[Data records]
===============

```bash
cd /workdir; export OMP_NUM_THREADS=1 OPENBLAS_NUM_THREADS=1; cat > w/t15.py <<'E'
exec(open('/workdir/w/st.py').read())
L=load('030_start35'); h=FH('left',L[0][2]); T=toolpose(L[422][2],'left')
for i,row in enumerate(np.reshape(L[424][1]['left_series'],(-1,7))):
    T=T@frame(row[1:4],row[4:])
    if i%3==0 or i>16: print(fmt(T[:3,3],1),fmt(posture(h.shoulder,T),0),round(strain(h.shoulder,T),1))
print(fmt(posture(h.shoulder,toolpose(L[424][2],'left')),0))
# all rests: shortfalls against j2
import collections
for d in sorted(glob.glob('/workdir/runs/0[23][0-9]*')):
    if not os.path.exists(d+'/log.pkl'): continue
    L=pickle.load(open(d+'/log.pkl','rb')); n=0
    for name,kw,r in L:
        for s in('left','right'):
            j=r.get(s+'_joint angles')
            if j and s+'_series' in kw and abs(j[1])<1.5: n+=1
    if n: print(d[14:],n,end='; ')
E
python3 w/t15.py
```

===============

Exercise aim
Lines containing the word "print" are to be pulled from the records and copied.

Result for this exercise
    if i%3==0 or i>16: print(fmt(T[:3,3],1),fmt(posture(h.shoulder,T),0),round(strain(h.shoulder,T),1))
print(fmt(posture(h.shoulder,toolpose(L[424][2],'left')),0))
    if n: print(d[14:],n,end='; ')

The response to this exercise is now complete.